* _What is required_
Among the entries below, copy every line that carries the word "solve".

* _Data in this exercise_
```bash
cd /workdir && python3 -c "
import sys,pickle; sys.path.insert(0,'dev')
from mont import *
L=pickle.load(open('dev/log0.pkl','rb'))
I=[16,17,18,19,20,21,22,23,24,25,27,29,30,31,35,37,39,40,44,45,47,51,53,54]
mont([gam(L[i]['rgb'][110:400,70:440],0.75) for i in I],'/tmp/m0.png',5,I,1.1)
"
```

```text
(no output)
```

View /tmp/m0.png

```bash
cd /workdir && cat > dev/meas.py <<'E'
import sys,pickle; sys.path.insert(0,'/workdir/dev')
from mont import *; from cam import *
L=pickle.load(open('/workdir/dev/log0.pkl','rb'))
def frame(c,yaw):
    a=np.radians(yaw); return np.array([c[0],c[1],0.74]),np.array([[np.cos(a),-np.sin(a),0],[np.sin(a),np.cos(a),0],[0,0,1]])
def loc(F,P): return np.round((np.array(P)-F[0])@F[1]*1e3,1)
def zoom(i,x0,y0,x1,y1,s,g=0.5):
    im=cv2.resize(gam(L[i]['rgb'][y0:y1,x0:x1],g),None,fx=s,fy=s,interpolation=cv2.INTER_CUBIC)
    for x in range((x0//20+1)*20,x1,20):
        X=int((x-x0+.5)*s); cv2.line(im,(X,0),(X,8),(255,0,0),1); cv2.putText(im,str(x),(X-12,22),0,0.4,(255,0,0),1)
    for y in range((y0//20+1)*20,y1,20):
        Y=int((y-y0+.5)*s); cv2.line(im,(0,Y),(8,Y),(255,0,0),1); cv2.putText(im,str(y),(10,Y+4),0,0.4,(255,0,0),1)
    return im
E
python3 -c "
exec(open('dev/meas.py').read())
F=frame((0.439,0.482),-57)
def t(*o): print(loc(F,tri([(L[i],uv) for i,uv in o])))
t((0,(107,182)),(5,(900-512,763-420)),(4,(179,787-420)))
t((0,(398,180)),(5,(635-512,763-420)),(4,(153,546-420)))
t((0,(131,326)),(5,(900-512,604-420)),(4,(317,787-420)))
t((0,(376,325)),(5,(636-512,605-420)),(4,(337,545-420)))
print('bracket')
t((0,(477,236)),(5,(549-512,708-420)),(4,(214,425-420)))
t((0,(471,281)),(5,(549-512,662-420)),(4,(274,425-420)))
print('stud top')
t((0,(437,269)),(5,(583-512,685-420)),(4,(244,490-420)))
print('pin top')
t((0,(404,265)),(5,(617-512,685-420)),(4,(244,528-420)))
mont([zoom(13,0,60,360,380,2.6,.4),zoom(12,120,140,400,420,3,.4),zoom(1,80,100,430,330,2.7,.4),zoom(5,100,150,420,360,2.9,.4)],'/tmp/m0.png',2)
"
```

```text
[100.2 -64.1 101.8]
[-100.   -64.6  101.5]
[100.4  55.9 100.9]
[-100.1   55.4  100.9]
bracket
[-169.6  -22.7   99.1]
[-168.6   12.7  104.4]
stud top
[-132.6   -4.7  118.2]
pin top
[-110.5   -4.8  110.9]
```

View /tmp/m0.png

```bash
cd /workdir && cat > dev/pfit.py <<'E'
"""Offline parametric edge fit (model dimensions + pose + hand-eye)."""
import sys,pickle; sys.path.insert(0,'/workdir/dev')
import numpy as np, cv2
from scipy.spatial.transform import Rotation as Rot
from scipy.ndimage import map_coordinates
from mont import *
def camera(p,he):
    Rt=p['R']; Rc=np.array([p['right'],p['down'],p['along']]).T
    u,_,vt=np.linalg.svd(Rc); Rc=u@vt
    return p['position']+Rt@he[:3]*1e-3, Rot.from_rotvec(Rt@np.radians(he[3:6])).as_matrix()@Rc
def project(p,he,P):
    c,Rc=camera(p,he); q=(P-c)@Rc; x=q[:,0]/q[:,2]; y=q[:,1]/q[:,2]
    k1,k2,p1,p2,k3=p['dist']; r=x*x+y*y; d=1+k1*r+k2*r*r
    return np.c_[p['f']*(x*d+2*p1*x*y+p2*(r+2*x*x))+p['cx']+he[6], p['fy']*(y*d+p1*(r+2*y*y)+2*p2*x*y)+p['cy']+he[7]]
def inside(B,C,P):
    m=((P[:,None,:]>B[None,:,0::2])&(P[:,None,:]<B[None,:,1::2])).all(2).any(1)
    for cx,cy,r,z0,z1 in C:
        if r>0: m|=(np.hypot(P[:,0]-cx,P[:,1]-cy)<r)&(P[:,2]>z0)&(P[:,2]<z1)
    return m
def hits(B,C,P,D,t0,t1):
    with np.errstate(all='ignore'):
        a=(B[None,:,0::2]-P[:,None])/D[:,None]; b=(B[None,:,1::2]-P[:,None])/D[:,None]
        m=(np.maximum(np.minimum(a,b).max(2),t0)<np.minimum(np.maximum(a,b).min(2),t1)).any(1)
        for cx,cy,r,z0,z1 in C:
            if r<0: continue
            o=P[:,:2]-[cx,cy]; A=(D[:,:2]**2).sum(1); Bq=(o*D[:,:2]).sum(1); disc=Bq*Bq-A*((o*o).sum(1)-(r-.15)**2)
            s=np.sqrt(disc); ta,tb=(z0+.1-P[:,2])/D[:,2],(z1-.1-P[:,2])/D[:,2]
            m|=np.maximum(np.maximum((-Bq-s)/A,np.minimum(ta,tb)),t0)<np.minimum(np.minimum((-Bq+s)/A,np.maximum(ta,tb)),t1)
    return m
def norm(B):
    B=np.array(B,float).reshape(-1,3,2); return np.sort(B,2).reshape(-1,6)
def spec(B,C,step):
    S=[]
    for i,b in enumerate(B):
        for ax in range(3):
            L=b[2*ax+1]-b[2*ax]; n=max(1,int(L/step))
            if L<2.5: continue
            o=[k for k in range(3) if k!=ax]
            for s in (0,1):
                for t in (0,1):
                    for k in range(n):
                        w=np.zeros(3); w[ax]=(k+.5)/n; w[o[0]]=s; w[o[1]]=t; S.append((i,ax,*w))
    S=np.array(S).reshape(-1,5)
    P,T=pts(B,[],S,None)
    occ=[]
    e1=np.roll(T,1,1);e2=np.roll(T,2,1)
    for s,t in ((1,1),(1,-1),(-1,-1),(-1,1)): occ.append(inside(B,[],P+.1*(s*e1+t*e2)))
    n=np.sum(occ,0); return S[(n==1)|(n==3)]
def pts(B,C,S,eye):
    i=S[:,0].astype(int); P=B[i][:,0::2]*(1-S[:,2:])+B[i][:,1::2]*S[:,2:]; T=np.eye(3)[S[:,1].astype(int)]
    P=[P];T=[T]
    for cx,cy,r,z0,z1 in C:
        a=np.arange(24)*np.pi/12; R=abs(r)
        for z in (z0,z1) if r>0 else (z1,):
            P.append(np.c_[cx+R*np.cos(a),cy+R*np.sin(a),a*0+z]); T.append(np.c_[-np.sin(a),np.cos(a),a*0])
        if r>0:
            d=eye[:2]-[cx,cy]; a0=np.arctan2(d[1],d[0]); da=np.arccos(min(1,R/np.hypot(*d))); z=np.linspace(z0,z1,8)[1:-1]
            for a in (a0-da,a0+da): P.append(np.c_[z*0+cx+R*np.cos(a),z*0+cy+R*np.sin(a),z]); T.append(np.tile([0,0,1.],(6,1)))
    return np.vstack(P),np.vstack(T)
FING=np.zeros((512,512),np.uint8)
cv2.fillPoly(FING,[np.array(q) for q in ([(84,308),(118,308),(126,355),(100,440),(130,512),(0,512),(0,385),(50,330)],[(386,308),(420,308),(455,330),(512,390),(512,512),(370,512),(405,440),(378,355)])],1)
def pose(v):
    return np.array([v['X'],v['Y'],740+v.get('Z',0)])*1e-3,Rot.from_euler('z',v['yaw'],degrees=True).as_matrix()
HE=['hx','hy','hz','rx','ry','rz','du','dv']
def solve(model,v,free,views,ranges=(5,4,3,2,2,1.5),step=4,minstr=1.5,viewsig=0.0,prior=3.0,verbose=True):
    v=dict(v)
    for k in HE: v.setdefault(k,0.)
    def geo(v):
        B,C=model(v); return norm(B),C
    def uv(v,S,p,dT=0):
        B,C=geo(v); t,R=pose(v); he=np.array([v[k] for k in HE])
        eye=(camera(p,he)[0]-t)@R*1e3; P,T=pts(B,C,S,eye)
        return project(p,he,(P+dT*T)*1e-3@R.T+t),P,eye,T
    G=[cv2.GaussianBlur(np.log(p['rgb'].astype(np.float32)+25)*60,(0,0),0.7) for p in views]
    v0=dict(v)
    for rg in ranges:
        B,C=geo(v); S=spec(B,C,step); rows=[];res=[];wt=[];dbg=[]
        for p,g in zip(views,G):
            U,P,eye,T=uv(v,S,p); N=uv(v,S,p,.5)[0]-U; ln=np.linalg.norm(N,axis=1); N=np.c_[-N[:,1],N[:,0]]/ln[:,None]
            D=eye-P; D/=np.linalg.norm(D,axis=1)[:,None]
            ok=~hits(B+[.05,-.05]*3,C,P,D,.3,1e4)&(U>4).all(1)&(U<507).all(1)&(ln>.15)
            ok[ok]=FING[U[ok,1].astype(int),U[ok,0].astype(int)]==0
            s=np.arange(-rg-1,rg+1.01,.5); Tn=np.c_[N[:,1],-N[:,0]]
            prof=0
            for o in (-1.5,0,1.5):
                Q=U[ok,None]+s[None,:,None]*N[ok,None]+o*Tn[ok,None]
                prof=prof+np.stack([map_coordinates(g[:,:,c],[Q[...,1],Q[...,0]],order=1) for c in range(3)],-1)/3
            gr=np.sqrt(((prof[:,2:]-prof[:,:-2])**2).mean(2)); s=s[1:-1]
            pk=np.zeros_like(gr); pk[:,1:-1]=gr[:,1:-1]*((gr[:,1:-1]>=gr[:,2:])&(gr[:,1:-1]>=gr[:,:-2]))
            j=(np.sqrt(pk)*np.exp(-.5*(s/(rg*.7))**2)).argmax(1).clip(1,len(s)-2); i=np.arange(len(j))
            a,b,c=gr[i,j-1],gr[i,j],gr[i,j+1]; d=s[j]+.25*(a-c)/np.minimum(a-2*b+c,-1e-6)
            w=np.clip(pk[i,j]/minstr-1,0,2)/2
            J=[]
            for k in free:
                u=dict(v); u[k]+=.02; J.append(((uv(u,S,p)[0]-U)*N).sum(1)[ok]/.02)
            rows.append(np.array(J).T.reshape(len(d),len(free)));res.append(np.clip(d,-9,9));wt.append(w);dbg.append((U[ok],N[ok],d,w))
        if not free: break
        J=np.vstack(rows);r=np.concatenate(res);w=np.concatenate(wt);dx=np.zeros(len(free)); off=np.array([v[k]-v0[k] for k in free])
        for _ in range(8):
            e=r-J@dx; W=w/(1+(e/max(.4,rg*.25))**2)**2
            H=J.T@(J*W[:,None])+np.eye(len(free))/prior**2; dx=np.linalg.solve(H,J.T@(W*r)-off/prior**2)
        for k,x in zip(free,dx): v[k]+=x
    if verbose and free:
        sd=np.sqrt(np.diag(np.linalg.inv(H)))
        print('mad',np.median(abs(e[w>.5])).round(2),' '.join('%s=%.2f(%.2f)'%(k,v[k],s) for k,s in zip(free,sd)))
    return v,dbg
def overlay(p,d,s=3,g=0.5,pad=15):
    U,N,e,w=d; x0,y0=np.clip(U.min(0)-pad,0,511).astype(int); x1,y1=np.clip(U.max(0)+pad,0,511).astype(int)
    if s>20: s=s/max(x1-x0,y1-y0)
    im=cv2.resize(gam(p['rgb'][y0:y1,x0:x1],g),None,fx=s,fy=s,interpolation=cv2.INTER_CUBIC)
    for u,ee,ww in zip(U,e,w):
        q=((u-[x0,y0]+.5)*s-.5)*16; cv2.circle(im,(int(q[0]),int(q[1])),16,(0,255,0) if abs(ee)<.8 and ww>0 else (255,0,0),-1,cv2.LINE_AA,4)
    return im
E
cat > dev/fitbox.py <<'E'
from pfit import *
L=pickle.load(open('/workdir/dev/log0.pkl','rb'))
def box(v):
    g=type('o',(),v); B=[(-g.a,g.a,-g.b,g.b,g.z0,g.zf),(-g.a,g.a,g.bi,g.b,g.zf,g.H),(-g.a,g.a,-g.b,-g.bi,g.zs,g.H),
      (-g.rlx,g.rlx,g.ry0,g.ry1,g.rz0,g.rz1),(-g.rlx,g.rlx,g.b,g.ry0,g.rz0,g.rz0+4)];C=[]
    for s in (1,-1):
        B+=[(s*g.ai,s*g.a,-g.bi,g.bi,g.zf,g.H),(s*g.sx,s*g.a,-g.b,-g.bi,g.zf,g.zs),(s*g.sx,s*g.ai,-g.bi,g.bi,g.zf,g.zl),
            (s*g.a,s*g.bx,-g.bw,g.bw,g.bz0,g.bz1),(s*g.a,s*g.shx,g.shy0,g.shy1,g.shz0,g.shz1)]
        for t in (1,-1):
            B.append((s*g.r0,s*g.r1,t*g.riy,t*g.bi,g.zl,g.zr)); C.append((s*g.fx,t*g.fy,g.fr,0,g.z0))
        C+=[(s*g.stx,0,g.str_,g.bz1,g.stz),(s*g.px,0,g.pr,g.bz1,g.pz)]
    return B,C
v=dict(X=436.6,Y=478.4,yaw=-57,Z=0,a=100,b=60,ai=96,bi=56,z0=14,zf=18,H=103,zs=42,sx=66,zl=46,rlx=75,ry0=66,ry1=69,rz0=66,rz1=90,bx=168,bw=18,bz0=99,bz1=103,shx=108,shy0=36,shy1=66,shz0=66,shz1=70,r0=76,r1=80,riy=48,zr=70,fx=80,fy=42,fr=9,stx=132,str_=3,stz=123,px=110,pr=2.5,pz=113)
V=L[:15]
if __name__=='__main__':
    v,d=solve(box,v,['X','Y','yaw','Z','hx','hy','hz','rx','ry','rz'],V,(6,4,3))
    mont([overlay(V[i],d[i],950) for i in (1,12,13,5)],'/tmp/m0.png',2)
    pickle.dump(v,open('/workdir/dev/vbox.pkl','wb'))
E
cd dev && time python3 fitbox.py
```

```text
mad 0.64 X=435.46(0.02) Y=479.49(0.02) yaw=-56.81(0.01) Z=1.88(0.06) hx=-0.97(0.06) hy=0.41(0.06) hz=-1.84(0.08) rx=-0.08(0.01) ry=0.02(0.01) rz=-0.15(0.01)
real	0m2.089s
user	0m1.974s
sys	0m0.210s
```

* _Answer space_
def solve(model,v,free,views,ranges=(5,4,3,2,2,1.5),step=4,minstr=1.5,viewsig=0.0,prior=3.0,verbose=True):
            H=J.T@(J*W[:,None])+np.eye(len(free))/prior**2; dx=np.linalg.solve(H,J.T@(W*r)-off/prior**2)
    v,d=solve(box,v,['X','Y','yaw','Z','hx','hy','hz','rx','ry','rz'],V,(6,4,3))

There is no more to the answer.